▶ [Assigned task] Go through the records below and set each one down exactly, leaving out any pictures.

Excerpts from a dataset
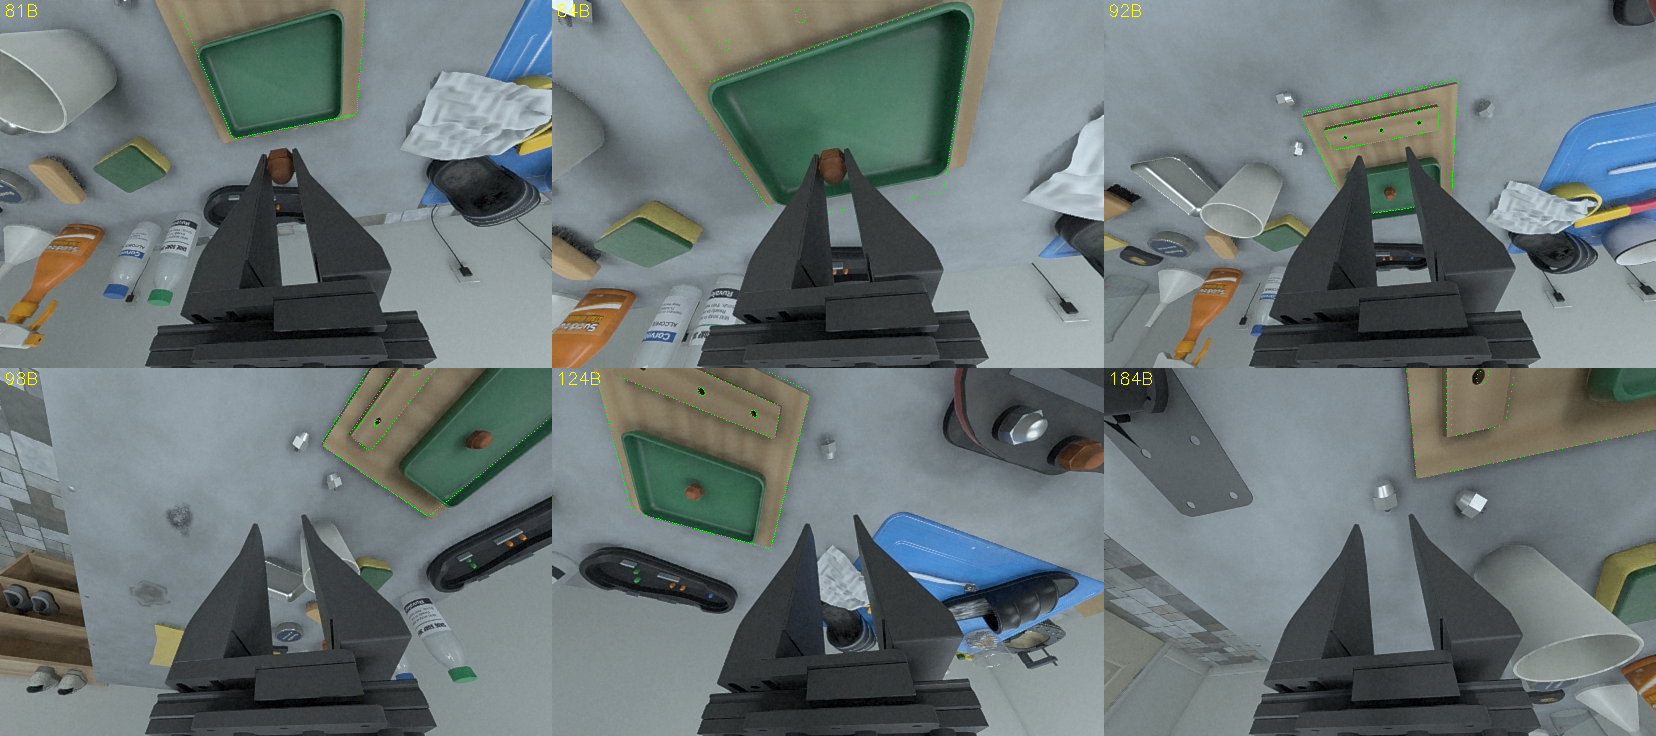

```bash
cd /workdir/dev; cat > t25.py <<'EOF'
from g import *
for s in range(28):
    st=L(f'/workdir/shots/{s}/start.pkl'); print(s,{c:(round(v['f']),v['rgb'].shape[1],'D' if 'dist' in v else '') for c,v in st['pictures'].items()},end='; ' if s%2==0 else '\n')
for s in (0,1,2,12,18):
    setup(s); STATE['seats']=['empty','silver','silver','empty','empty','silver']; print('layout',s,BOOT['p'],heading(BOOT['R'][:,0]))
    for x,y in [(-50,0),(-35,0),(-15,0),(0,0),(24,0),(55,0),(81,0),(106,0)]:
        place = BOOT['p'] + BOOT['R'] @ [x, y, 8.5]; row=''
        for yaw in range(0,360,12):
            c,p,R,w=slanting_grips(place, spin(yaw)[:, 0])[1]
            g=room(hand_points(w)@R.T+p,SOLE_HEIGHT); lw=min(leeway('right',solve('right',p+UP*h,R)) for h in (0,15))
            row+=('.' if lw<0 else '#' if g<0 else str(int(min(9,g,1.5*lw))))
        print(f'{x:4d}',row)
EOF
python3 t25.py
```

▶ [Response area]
```bash
cd /workdir/dev; cat > t25.py <<'EOF'
from g import *
for s in range(28):
    st=L(f'/workdir/shots/{s}/start.pkl'); print(s,{c:(round(v['f']),v['rgb'].shape[1],'D' if 'dist' in v else '') for c,v in st['pictures'].items()},end='; ' if s%2==0 else '\n')
for s in (0,1,2,12,18):
    setup(s); STATE['seats']=['empty','silver','silver','empty','empty','silver']; print('layout',s,BOOT['p'],heading(BOOT['R'][:,0]))
    for x,y in [(-50,0),(-35,0),(-15,0),(0,0),(24,0),(55,0),(81,0),(106,0)]:
        place = BOOT['p'] + BOOT['R'] @ [x, y, 8.5]; row=''
        for yaw in range(0,360,12):
            c,p,R,w=slanting_grips(place, spin(yaw)[:, 0])[1]
            g=room(hand_points(w)@R.T+p,SOLE_HEIGHT); lw=min(leeway('right',solve('right',p+UP*h,R)) for h in (0,15))
            row+=('.' if lw<0 else '#' if g<0 else str(int(min(9,g,1.5*lw))))
        print(f'{x:4d}',row)
EOF
python3 t25.py
```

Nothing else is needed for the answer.